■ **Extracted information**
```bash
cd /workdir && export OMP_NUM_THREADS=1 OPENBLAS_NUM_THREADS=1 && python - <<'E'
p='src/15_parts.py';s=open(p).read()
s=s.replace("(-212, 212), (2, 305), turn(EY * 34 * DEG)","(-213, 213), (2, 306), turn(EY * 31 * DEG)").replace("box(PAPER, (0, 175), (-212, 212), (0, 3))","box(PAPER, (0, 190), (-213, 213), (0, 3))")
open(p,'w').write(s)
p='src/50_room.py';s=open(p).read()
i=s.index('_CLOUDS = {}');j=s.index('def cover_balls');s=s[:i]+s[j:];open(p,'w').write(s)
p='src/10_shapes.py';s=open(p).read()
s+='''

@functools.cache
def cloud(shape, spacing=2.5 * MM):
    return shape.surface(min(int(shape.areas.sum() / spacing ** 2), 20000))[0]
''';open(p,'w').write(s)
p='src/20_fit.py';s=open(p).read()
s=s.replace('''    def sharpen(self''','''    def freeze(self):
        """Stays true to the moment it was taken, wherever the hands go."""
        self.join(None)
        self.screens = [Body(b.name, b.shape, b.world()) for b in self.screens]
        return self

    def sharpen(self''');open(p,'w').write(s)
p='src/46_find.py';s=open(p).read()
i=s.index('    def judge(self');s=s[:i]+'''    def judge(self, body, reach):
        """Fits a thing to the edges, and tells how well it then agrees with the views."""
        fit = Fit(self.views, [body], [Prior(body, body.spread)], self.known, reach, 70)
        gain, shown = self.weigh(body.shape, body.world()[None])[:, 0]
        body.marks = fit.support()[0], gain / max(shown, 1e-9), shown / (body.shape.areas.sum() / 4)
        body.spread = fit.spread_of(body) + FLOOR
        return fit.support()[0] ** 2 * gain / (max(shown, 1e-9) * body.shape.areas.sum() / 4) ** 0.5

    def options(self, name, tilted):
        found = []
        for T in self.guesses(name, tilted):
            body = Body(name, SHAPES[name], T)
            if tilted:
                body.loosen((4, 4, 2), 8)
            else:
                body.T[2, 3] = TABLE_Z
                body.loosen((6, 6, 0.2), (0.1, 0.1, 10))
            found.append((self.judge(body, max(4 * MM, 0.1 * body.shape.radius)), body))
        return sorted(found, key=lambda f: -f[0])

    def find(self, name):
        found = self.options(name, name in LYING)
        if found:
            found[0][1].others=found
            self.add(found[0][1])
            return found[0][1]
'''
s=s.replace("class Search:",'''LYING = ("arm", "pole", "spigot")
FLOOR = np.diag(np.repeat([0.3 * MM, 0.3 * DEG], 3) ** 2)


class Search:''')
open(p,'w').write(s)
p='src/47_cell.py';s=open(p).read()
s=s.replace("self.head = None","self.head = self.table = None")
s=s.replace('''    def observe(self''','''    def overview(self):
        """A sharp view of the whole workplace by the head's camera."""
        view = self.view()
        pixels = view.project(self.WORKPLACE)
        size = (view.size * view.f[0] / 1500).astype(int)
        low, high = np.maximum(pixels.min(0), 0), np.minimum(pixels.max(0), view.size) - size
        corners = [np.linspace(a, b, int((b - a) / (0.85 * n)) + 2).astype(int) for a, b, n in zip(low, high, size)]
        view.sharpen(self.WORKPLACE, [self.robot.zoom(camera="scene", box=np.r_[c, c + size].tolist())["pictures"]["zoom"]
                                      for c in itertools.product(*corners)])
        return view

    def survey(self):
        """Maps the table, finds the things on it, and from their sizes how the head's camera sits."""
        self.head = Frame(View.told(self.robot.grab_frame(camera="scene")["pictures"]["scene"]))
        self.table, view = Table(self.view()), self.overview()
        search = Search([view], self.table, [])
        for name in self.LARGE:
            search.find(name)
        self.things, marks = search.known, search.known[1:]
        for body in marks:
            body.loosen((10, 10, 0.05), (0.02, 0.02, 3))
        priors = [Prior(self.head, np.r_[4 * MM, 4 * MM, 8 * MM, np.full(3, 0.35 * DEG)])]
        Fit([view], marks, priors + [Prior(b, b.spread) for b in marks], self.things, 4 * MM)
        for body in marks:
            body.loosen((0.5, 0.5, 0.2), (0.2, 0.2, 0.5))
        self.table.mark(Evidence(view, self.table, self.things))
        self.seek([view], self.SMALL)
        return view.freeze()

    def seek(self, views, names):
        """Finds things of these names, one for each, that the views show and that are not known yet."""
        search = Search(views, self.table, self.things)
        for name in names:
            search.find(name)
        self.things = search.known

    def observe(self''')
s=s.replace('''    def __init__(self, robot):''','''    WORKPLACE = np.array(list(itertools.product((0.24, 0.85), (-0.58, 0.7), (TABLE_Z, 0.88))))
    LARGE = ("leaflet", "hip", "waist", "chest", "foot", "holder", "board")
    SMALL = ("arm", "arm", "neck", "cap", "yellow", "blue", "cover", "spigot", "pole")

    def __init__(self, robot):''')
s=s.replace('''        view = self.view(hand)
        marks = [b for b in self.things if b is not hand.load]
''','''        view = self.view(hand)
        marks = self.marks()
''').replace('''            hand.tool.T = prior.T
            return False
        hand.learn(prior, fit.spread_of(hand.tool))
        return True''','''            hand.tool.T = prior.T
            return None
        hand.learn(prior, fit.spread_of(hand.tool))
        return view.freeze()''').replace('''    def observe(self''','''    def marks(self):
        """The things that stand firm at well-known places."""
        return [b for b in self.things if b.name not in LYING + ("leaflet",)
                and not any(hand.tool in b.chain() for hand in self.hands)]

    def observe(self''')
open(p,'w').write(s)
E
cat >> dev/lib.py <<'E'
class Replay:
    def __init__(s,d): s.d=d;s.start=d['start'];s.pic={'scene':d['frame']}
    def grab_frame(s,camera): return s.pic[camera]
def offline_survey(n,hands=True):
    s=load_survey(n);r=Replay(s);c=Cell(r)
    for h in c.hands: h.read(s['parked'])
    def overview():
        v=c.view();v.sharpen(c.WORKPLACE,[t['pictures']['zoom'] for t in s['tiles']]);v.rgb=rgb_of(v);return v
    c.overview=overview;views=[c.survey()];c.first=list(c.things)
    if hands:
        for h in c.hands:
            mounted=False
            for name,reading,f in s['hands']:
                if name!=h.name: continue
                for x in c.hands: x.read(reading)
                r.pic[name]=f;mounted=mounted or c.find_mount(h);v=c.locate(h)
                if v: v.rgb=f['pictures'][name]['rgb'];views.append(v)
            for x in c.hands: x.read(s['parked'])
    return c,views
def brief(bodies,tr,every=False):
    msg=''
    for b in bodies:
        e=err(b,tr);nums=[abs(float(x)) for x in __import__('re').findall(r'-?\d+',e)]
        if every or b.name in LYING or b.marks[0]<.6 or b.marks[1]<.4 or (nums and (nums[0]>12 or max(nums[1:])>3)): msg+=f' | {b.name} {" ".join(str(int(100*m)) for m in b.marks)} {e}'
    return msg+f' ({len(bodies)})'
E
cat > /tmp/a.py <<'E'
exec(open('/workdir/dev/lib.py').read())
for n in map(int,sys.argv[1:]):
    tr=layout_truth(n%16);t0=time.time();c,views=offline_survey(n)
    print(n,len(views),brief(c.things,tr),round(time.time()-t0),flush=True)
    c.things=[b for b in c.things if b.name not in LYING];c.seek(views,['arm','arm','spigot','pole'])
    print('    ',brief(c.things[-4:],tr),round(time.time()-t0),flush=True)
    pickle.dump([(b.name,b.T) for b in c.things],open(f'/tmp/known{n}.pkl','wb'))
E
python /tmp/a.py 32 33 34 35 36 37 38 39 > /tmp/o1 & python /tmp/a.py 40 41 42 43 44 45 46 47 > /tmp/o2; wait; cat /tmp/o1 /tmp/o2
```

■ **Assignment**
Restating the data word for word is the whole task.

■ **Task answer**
```bash
cd /workdir && export OMP_NUM_THREADS=1 OPENBLAS_NUM_THREADS=1 && python - <<'E'
p='src/15_parts.py';s=open(p).read()
s=s.replace("(-212, 212), (2, 305), turn(EY * 34 * DEG)","(-213, 213), (2, 306), turn(EY * 31 * DEG)").replace("box(PAPER, (0, 175), (-212, 212), (0, 3))","box(PAPER, (0, 190), (-213, 213), (0, 3))")
open(p,'w').write(s)
p='src/50_room.py';s=open(p).read()
i=s.index('_CLOUDS = {}');j=s.index('def cover_balls');s=s[:i]+s[j:];open(p,'w').write(s)
p='src/10_shapes.py';s=open(p).read()
s+='''

@functools.cache
def cloud(shape, spacing=2.5 * MM):
    return shape.surface(min(int(shape.areas.sum() / spacing ** 2), 20000))[0]
''';open(p,'w').write(s)
p='src/20_fit.py';s=open(p).read()
s=s.replace('''    def sharpen(self''','''    def freeze(self):
        """Stays true to the moment it was taken, wherever the hands go."""
        self.join(None)
        self.screens = [Body(b.name, b.shape, b.world()) for b in self.screens]
        return self

    def sharpen(self''');open(p,'w').write(s)
p='src/46_find.py';s=open(p).read()
i=s.index('    def judge(self');s=s[:i]+'''    def judge(self, body, reach):
        """Fits a thing to the edges, and tells how well it then agrees with the views."""
        fit = Fit(self.views, [body], [Prior(body, body.spread)], self.known, reach, 70)
        gain, shown = self.weigh(body.shape, body.world()[None])[:, 0]
        body.marks = fit.support()[0], gain / max(shown, 1e-9), shown / (body.shape.areas.sum() / 4)
        body.spread = fit.spread_of(body) + FLOOR
        return fit.support()[0] ** 2 * gain / (max(shown, 1e-9) * body.shape.areas.sum() / 4) ** 0.5

    def options(self, name, tilted):
        found = []
        for T in self.guesses(name, tilted):
            body = Body(name, SHAPES[name], T)
            if tilted:
                body.loosen((4, 4, 2), 8)
            else:
                body.T[2, 3] = TABLE_Z
                body.loosen((6, 6, 0.2), (0.1, 0.1, 10))
            found.append((self.judge(body, max(4 * MM, 0.1 * body.shape.radius)), body))
        return sorted(found, key=lambda f: -f[0])

    def find(self, name):
        found = self.options(name, name in LYING)
        if found:
            found[0][1].others=found
            self.add(found[0][1])
            return found[0][1]
'''
s=s.replace("class Search:",'''LYING = ("arm", "pole", "spigot")
FLOOR = np.diag(np.repeat([0.3 * MM, 0.3 * DEG], 3) ** 2)


class Search:''')
open(p,'w').write(s)
p='src/47_cell.py';s=open(p).read()
s=s.replace("self.head = None","self.head = self.table = None")
s=s.replace('''    def observe(self''','''    def overview(self):
        """A sharp view of the whole workplace by the head's camera."""
        view = self.view()
        pixels = view.project(self.WORKPLACE)
        size = (view.size * view.f[0] / 1500).astype(int)
        low, high = np.maximum(pixels.min(0), 0), np.minimum(pixels.max(0), view.size) - size
        corners = [np.linspace(a, b, int((b - a) / (0.85 * n)) + 2).astype(int) for a, b, n in zip(low, high, size)]
        view.sharpen(self.WORKPLACE, [self.robot.zoom(camera="scene", box=np.r_[c, c + size].tolist())["pictures"]["zoom"]
                                      for c in itertools.product(*corners)])
        return view

    def survey(self):
        """Maps the table, finds the things on it, and from their sizes how the head's camera sits."""
        self.head = Frame(View.told(self.robot.grab_frame(camera="scene")["pictures"]["scene"]))
        self.table, view = Table(self.view()), self.overview()
        search = Search([view], self.table, [])
        for name in self.LARGE:
            search.find(name)
        self.things, marks = search.known, search.known[1:]
        for body in marks:
            body.loosen((10, 10, 0.05), (0.02, 0.02, 3))
        priors = [Prior(self.head, np.r_[4 * MM, 4 * MM, 8 * MM, np.full(3, 0.35 * DEG)])]
        Fit([view], marks, priors + [Prior(b, b.spread) for b in marks], self.things, 4 * MM)
        for body in marks:
            body.loosen((0.5, 0.5, 0.2), (0.2, 0.2, 0.5))
        self.table.mark(Evidence(view, self.table, self.things))
        self.seek([view], self.SMALL)
        return view.freeze()

    def seek(self, views, names):
        """Finds things of these names, one for each, that the views show and that are not known yet."""
        search = Search(views, self.table, self.things)
        for name in names:
            search.find(name)
        self.things = search.known

    def observe(self''')
s=s.replace('''    def __init__(self, robot):''','''    WORKPLACE = np.array(list(itertools.product((0.24, 0.85), (-0.58, 0.7), (TABLE_Z, 0.88))))
    LARGE = ("leaflet", "hip", "waist", "chest", "foot", "holder", "board")
    SMALL = ("arm", "arm", "neck", "cap", "yellow", "blue", "cover", "spigot", "pole")

    def __init__(self, robot):''')
s=s.replace('''        view = self.view(hand)
        marks = [b for b in self.things if b is not hand.load]
''','''        view = self.view(hand)
        marks = self.marks()
''').replace('''            hand.tool.T = prior.T
            return False
        hand.learn(prior, fit.spread_of(hand.tool))
        return True''','''            hand.tool.T = prior.T
            return None
        hand.learn(prior, fit.spread_of(hand.tool))
        return view.freeze()''').replace('''    def observe(self''','''    def marks(self):
        """The things that stand firm at well-known places."""
        return [b for b in self.things if b.name not in LYING + ("leaflet",)
                and not any(hand.tool in b.chain() for hand in self.hands)]

    def observe(self''')
open(p,'w').write(s)
E
cat >> dev/lib.py <<'E'
class Replay:
    def __init__(s,d): s.d=d;s.start=d['start'];s.pic={'scene':d['frame']}
    def grab_frame(s,camera): return s.pic[camera]
def offline_survey(n,hands=True):
    s=load_survey(n);r=Replay(s);c=Cell(r)
    for h in c.hands: h.read(s['parked'])
    def overview():
        v=c.view();v.sharpen(c.WORKPLACE,[t['pictures']['zoom'] for t in s['tiles']]);v.rgb=rgb_of(v);return v
    c.overview=overview;views=[c.survey()];c.first=list(c.things)
    if hands:
        for h in c.hands:
            mounted=False
            for name,reading,f in s['hands']:
                if name!=h.name: continue
                for x in c.hands: x.read(reading)
                r.pic[name]=f;mounted=mounted or c.find_mount(h);v=c.locate(h)
                if v: v.rgb=f['pictures'][name]['rgb'];views.append(v)
            for x in c.hands: x.read(s['parked'])
    return c,views
def brief(bodies,tr,every=False):
    msg=''
    for b in bodies:
        e=err(b,tr);nums=[abs(float(x)) for x in __import__('re').findall(r'-?\d+',e)]
        if every or b.name in LYING or b.marks[0]<.6 or b.marks[1]<.4 or (nums and (nums[0]>12 or max(nums[1:])>3)): msg+=f' | {b.name} {" ".join(str(int(100*m)) for m in b.marks)} {e}'
    return msg+f' ({len(bodies)})'
E
cat > /tmp/a.py <<'E'
exec(open('/workdir/dev/lib.py').read())
for n in map(int,sys.argv[1:]):
    tr=layout_truth(n%16);t0=time.time();c,views=offline_survey(n)
    print(n,len(views),brief(c.things,tr),round(time.time()-t0),flush=True)
    c.things=[b for b in c.things if b.name not in LYING];c.seek(views,['arm','arm','spigot','pole'])
    print('    ',brief(c.things[-4:],tr),round(time.time()-t0),flush=True)
    pickle.dump([(b.name,b.T) for b in c.things],open(f'/tmp/known{n}.pkl','wb'))
E
python /tmp/a.py 32 33 34 35 36 37 38 39 > /tmp/o1 & python /tmp/a.py 40 41 42 43 44 45 46 47 > /tmp/o2; wait; cat /tmp/o1 /tmp/o2
```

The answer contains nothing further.